Orelia trató de hablar, pero la furia del marqués hizo que se le formara un nudo en la garganta.
—¡Contéstame! —le gritó él—. ¿Qué significa Wrotham para ti… ese libertino, perseguidor de vírgenes? ¿Puede haber capturado tu corazón? Te creí diferente… Hubiera apostado la vida a que no eras como otras mujeres… pero veo que me equivoqué. ¿Qué te ofreció? ¡Un hombre casado! Un hombre con una reputación que apesta en lo que se refiere a mujeres jóvenes.
La miró con furia y al advertir su pálido rostro y sus labios temblorosos, perdió el control. Extendiendo las manos, comenzó a sacudirla de los hombros.
—¡Contéstame! ¡Maldita seas, contéstame! ¡Dime la verdad! ¡Dime qué hiciste en secreto con un conocido violador! Dímelo para saber qué tan bajo caíste. ¡Dímelo!

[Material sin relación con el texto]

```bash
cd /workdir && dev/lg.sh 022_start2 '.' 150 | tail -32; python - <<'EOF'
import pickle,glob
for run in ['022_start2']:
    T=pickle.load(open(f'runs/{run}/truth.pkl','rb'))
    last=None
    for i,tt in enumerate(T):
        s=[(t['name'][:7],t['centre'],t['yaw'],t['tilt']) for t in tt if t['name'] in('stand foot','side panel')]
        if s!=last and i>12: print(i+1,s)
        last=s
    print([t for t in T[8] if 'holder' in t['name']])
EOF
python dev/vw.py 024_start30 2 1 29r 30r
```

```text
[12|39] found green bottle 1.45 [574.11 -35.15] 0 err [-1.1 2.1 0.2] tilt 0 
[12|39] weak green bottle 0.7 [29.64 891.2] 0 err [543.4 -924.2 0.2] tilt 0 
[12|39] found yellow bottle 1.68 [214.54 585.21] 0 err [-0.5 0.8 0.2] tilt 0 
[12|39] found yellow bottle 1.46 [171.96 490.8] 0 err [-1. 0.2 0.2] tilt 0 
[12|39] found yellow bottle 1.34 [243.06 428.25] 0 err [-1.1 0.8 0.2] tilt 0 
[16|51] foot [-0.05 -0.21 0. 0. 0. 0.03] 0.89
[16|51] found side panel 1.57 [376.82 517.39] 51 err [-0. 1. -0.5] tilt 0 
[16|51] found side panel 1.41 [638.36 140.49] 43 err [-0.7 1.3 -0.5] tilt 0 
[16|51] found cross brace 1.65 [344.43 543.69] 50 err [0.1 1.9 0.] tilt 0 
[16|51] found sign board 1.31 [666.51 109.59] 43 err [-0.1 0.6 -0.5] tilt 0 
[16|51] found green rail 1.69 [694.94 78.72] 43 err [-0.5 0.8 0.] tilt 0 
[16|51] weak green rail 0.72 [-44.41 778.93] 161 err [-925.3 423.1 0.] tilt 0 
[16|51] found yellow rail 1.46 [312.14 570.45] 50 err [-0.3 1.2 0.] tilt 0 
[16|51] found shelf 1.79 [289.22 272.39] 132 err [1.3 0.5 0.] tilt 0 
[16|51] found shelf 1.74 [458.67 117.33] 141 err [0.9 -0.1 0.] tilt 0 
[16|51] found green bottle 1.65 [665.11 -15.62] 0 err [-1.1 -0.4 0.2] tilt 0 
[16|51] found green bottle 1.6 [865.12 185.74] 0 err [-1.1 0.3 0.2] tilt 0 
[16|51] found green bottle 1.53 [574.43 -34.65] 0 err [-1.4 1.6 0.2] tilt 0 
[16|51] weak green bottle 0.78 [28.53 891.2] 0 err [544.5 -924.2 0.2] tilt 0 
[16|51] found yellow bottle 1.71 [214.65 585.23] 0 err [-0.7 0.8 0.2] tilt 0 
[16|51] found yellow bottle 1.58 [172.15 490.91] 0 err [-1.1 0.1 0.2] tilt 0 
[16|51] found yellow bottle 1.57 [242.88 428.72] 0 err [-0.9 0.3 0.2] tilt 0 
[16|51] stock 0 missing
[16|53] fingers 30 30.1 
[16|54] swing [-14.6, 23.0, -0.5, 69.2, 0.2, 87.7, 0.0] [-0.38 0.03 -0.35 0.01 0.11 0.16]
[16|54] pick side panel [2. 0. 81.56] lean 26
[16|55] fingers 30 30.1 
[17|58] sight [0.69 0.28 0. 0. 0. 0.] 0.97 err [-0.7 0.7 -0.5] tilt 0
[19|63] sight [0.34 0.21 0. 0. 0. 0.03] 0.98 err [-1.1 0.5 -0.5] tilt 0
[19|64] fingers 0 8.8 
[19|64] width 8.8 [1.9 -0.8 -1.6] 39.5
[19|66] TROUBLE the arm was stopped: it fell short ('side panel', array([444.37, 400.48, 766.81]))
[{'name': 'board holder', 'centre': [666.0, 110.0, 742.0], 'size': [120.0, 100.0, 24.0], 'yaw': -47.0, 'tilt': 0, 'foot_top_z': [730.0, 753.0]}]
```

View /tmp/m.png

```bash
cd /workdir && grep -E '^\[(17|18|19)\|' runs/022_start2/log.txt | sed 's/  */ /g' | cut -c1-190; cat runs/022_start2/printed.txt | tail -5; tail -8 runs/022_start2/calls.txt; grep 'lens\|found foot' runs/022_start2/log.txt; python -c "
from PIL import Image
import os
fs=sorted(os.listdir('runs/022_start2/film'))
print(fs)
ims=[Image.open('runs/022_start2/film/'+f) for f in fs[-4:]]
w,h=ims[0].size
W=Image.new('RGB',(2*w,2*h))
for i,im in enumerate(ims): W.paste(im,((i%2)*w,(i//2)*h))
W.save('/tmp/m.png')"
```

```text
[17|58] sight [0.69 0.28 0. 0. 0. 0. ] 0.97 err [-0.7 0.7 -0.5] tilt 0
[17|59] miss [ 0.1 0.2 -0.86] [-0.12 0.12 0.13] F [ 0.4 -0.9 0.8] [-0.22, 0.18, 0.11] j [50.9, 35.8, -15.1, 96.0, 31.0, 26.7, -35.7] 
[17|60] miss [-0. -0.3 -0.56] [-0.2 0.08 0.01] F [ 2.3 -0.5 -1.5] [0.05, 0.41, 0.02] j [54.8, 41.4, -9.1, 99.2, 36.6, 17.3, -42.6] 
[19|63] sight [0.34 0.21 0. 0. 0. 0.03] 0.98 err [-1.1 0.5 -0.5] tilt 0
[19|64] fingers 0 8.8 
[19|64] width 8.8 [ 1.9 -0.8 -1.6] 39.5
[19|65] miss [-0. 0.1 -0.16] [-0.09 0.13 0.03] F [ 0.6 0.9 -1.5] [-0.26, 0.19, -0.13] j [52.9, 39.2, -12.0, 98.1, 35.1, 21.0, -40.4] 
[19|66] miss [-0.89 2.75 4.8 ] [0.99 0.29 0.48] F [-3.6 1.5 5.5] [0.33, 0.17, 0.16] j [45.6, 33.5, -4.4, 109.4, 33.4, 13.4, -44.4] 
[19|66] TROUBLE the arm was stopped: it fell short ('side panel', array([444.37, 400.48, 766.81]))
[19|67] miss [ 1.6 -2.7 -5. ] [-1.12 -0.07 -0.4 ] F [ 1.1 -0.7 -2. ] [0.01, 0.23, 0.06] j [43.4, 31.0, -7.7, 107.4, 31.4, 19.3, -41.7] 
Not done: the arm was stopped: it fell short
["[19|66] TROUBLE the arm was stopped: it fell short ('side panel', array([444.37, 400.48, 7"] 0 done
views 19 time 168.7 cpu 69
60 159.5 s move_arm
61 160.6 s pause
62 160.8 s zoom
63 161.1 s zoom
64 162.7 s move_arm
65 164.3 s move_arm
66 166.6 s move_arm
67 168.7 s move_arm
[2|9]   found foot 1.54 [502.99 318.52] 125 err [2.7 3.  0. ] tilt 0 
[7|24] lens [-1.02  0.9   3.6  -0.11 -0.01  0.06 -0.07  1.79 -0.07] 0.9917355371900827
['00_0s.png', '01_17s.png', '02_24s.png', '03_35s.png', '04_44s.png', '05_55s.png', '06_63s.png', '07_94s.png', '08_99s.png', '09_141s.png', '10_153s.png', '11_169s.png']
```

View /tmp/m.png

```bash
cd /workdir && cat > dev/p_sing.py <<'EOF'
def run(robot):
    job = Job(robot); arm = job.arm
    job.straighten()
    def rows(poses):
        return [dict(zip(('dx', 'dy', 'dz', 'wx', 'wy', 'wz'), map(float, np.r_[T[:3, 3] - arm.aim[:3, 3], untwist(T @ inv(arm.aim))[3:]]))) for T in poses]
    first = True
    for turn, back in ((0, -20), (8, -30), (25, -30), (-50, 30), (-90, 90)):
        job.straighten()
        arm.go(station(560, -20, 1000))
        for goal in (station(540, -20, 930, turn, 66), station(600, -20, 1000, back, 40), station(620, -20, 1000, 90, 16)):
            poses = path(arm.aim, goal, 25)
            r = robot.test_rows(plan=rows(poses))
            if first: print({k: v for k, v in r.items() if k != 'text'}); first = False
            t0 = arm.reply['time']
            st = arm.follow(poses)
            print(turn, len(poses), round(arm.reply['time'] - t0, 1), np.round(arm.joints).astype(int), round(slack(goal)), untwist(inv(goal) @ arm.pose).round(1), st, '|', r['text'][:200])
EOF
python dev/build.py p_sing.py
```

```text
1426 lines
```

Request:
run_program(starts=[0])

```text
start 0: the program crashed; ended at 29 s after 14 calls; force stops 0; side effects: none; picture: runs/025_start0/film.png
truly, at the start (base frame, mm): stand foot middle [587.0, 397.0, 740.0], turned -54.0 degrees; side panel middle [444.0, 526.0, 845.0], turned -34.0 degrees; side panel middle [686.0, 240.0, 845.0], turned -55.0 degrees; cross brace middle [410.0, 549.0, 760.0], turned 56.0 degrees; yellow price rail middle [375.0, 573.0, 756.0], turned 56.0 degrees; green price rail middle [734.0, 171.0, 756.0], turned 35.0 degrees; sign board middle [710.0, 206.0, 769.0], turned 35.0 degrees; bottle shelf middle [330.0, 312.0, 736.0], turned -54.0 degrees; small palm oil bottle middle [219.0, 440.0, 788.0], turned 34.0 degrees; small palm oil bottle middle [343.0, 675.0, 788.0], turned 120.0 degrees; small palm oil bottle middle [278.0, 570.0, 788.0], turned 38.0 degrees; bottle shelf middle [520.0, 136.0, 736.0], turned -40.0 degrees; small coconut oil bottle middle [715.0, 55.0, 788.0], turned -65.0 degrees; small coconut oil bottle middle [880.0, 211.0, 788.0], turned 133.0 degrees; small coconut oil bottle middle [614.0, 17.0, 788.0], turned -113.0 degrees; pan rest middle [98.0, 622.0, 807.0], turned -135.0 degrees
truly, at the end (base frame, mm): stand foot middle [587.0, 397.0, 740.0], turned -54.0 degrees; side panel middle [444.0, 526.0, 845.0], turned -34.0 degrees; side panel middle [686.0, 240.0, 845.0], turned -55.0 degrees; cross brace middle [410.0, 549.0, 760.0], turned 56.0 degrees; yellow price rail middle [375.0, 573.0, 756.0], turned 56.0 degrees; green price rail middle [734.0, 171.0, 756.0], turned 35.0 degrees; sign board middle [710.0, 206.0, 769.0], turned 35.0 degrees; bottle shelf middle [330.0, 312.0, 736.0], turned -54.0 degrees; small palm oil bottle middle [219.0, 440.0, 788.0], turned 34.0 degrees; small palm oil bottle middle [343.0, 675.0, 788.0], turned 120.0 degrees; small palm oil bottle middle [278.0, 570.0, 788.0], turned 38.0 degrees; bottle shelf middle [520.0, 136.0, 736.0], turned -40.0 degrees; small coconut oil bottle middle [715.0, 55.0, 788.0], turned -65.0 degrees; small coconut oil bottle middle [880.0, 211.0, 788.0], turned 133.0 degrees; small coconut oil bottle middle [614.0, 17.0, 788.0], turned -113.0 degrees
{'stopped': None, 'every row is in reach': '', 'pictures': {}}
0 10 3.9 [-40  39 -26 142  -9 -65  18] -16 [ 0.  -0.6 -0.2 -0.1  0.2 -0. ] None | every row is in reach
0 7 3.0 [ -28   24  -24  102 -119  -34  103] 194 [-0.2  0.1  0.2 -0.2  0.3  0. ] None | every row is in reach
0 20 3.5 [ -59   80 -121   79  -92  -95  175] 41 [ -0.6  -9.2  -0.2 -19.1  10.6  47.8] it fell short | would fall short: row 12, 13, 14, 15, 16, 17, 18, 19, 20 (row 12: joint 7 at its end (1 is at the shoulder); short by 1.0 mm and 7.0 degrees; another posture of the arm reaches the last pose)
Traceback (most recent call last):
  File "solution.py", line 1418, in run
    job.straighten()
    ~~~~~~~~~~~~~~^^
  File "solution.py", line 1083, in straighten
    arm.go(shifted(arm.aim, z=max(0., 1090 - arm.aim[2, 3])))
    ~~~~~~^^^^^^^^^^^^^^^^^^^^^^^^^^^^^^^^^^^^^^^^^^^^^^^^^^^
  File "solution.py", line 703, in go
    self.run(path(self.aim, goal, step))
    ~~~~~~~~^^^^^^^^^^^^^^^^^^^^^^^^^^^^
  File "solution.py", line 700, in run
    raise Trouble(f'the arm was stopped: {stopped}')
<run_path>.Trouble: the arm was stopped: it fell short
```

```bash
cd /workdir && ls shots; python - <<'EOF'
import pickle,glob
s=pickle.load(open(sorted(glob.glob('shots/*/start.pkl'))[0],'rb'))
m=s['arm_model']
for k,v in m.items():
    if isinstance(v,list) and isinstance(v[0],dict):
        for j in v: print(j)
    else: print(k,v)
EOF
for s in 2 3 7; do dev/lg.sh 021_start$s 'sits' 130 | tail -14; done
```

Sacudía tan violentamente a Orelia que a ella se le cayó el sombrero de la cabeza, quedando sujeto solo por las cintas que lo ataban alrededor del cuello. Luego, al tratar de protegerse con las manos, un gesto violento del marqués hizo rodar por tierra los billetes ocultos en el manguito, que cayeron al piso, seguidos por la pistola.
El ruido producido al caer la pistola hizo bajar la vista al marqués. Observó los billetes, el cheque, la pistola y luego se volvió a mirar a Orelia.
Ella notó la palidez que rodeaba su boca y su expresión de profundo horror.
—¿Es así como consigues tu dinero? —le preguntó y se le enmarañaban las palabras.